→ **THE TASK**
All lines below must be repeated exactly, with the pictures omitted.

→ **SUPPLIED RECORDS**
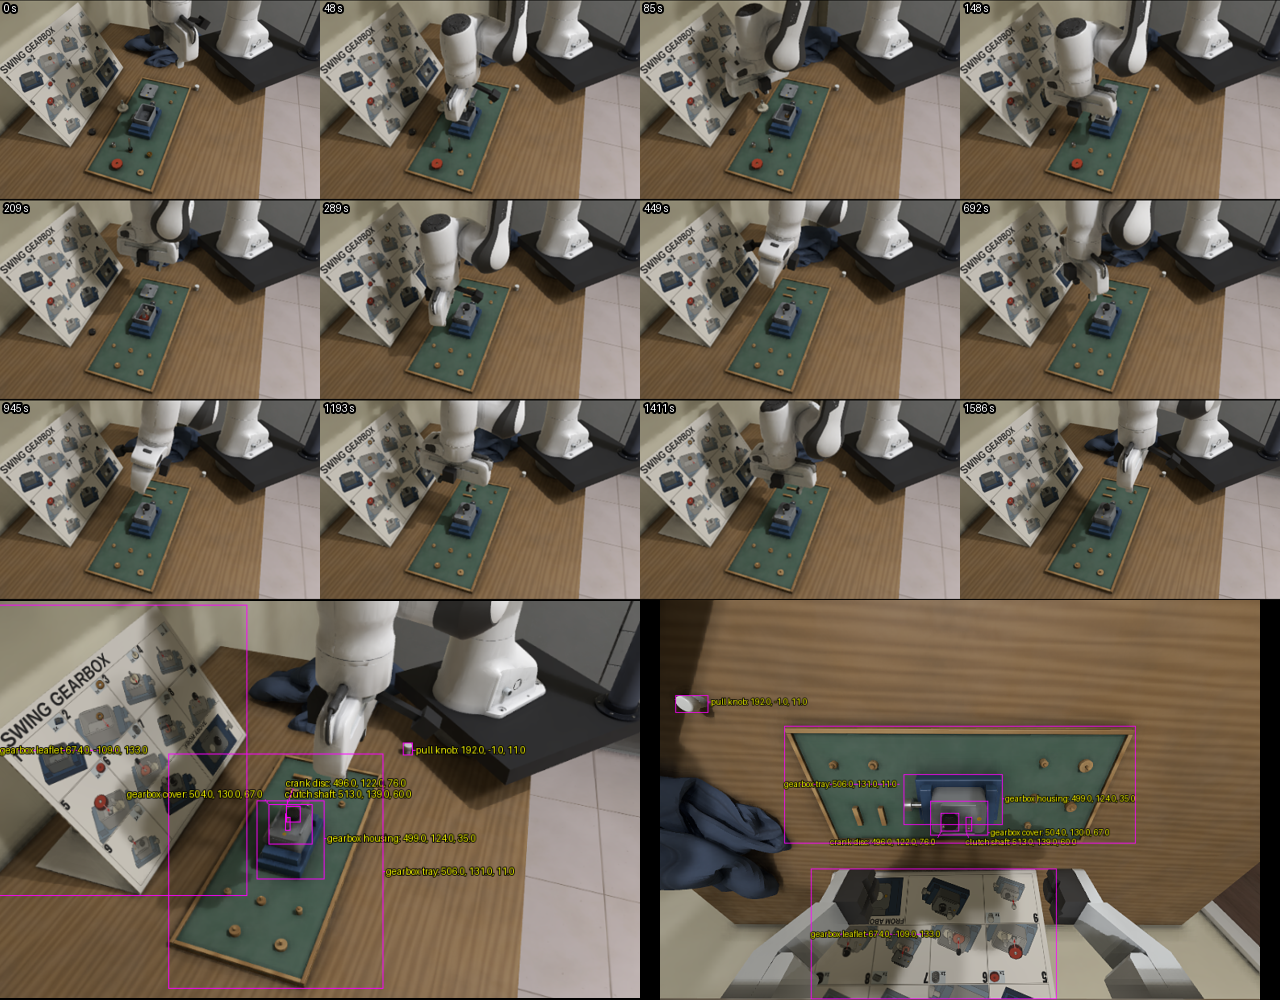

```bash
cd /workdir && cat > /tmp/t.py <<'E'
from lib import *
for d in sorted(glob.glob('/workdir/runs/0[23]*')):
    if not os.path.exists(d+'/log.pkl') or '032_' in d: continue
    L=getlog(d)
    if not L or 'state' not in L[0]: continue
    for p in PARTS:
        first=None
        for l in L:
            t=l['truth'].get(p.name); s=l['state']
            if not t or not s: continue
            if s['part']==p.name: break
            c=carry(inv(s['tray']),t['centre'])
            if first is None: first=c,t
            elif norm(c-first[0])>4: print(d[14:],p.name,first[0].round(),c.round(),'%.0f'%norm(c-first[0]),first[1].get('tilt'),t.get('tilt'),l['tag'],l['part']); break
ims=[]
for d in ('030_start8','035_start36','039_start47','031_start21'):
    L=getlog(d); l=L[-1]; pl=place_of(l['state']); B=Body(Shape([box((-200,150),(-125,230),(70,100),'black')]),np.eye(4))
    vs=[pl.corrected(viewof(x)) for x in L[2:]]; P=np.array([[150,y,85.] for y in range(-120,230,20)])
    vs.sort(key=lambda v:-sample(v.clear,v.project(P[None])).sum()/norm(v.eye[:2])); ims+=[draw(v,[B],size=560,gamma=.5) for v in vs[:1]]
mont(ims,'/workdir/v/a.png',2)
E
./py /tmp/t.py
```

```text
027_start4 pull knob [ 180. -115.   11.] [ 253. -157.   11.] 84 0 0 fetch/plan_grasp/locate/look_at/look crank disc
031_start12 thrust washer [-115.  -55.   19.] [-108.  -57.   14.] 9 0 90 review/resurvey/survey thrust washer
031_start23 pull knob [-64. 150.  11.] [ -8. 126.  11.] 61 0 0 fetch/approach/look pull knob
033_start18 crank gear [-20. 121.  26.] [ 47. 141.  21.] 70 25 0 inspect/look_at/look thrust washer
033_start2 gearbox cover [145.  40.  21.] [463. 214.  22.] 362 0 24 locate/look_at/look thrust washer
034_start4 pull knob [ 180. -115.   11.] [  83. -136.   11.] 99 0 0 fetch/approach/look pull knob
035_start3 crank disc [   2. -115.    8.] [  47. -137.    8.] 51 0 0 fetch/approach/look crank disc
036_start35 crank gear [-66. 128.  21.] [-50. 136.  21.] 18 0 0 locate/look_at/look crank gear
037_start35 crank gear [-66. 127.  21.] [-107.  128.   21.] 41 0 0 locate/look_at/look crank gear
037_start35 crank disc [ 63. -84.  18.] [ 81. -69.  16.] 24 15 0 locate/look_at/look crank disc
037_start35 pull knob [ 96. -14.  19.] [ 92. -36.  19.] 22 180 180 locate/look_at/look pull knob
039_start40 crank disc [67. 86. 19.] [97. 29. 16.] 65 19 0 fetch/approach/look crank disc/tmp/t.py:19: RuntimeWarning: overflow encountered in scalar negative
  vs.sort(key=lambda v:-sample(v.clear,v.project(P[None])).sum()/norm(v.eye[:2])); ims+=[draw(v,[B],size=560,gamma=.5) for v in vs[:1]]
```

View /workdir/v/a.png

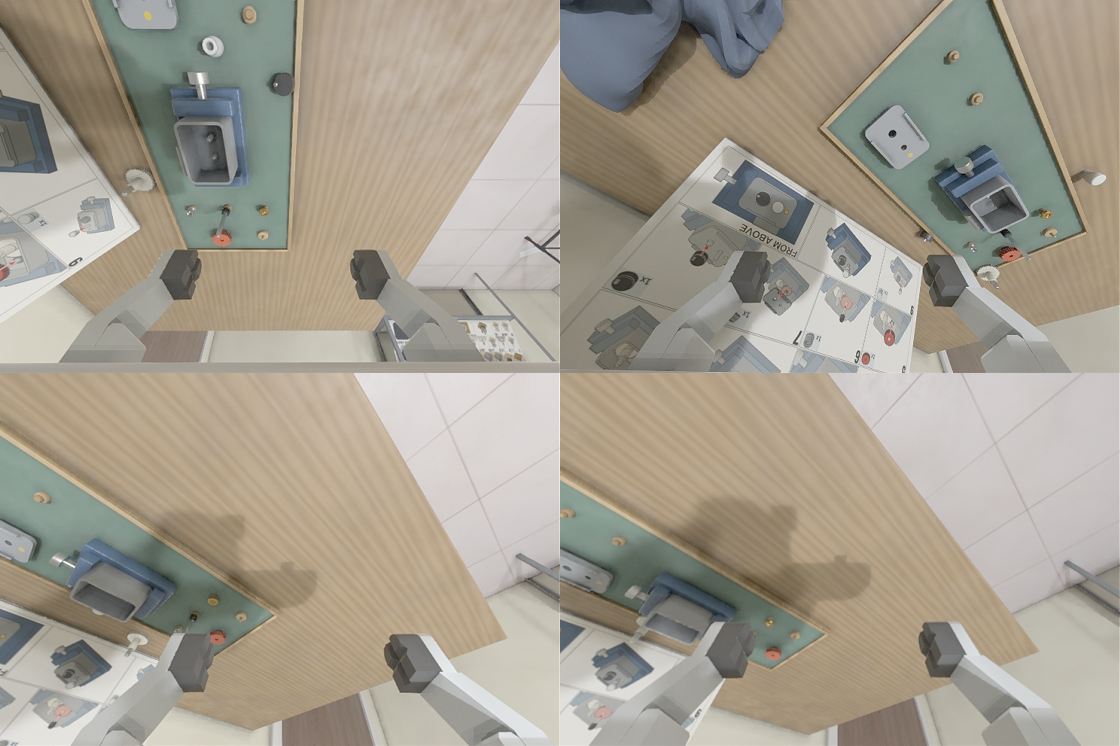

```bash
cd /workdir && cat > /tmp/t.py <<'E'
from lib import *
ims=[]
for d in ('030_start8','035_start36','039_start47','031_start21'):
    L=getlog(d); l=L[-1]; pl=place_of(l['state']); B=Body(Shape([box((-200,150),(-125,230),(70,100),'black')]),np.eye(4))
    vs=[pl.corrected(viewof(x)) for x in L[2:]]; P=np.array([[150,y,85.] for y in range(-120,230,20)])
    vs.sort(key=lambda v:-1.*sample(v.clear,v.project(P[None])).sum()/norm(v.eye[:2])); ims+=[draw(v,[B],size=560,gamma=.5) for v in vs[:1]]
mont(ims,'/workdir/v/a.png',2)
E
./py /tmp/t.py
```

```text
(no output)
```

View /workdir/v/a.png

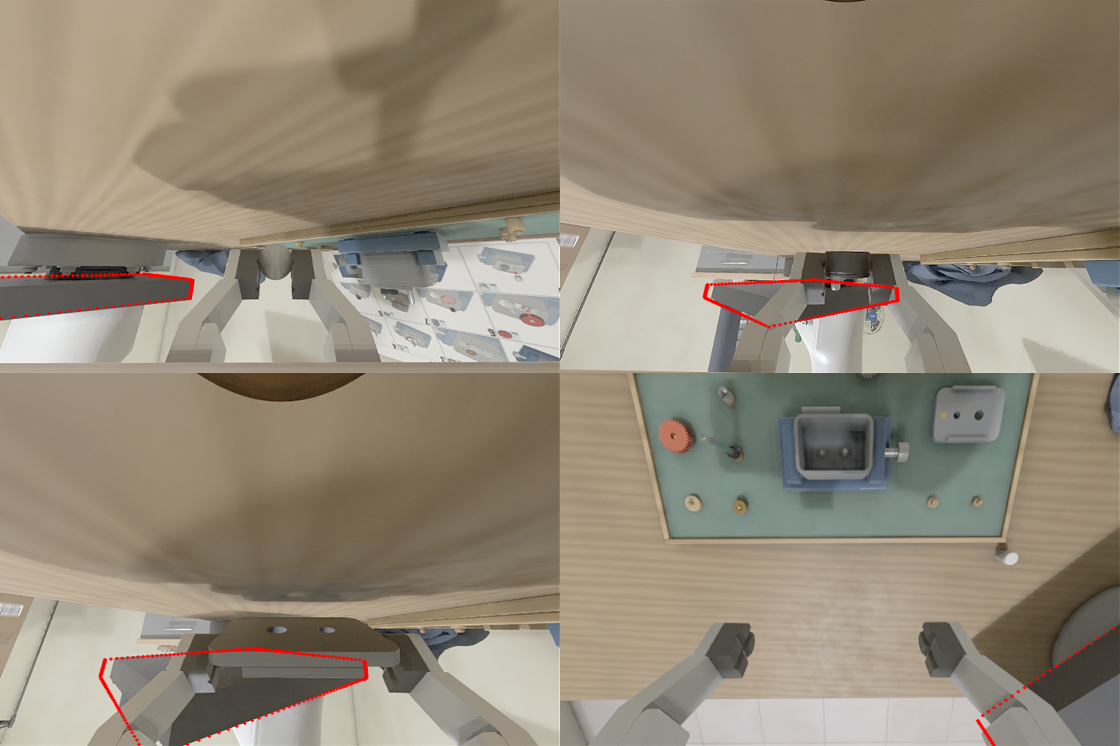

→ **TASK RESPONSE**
```bash
cd /workdir && cat > /tmp/t.py <<'E'
from lib import *
for d in sorted(glob.glob('/workdir/runs/0[23]*')):
    if not os.path.exists(d+'/log.pkl') or '032_' in d: continue
    L=getlog(d)
    if not L or 'state' not in L[0]: continue
    for p in PARTS:
        first=None
        for l in L:
            t=l['truth'].get(p.name); s=l['state']
            if not t or not s: continue
            if s['part']==p.name: break
            c=carry(inv(s['tray']),t['centre'])
            if first is None: first=c,t
            elif norm(c-first[0])>4: print(d[14:],p.name,first[0].round(),c.round(),'%.0f'%norm(c-first[0]),first[1].get('tilt'),t.get('tilt'),l['tag'],l['part']); break
ims=[]
for d in ('030_start8','035_start36','039_start47','031_start21'):
    L=getlog(d); l=L[-1]; pl=place_of(l['state']); B=Body(Shape([box((-200,150),(-125,230),(70,100),'black')]),np.eye(4))
    vs=[pl.corrected(viewof(x)) for x in L[2:]]; P=np.array([[150,y,85.] for y in range(-120,230,20)])
    vs.sort(key=lambda v:-sample(v.clear,v.project(P[None])).sum()/norm(v.eye[:2])); ims+=[draw(v,[B],size=560,gamma=.5) for v in vs[:1]]
mont(ims,'/workdir/v/a.png',2)
E
./py /tmp/t.py
```

```text
027_start4 pull knob [ 180. -115.   11.] [ 253. -157.   11.] 84 0 0 fetch/plan_grasp/locate/look_at/look crank disc
031_start12 thrust washer [-115.  -55.   19.] [-108.  -57.   14.] 9 0 90 review/resurvey/survey thrust washer
031_start23 pull knob [-64. 150.  11.] [ -8. 126.  11.] 61 0 0 fetch/approach/look pull knob
033_start18 crank gear [-20. 121.  26.] [ 47. 141.  21.] 70 25 0 inspect/look_at/look thrust washer
033_start2 gearbox cover [145.  40.  21.] [463. 214.  22.] 362 0 24 locate/look_at/look thrust washer
034_start4 pull knob [ 180. -115.   11.] [  83. -136.   11.] 99 0 0 fetch/approach/look pull knob
035_start3 crank disc [   2. -115.    8.] [  47. -137.    8.] 51 0 0 fetch/approach/look crank disc
036_start35 crank gear [-66. 128.  21.] [-50. 136.  21.] 18 0 0 locate/look_at/look crank gear
037_start35 crank gear [-66. 127.  21.] [-107.  128.   21.] 41 0 0 locate/look_at/look crank gear
037_start35 crank disc [ 63. -84.  18.] [ 81. -69.  16.] 24 15 0 locate/look_at/look crank disc
037_start35 pull knob [ 96. -14.  19.] [ 92. -36.  19.] 22 180 180 locate/look_at/look pull knob
039_start40 crank disc [67. 86. 19.] [97. 29. 16.] 65 19 0 fetch/approach/look crank disc/tmp/t.py:19: RuntimeWarning: overflow encountered in scalar negative
  vs.sort(key=lambda v:-sample(v.clear,v.project(P[None])).sum()/norm(v.eye[:2])); ims+=[draw(v,[B],size=560,gamma=.5) for v in vs[:1]]
```

View /workdir/v/a.png


```bash
cd /workdir && cat > /tmp/t.py <<'E'
from lib import *
ims=[]
for d in ('030_start8','035_start36','039_start47','031_start21'):
    L=getlog(d); l=L[-1]; pl=place_of(l['state']); B=Body(Shape([box((-200,150),(-125,230),(70,100),'black')]),np.eye(4))
    vs=[pl.corrected(viewof(x)) for x in L[2:]]; P=np.array([[150,y,85.] for y in range(-120,230,20)])
    vs.sort(key=lambda v:-1.*sample(v.clear,v.project(P[None])).sum()/norm(v.eye[:2])); ims+=[draw(v,[B],size=560,gamma=.5) for v in vs[:1]]
mont(ims,'/workdir/v/a.png',2)
E
./py /tmp/t.py
```

```text
(no output)
```

View /workdir/v/a.png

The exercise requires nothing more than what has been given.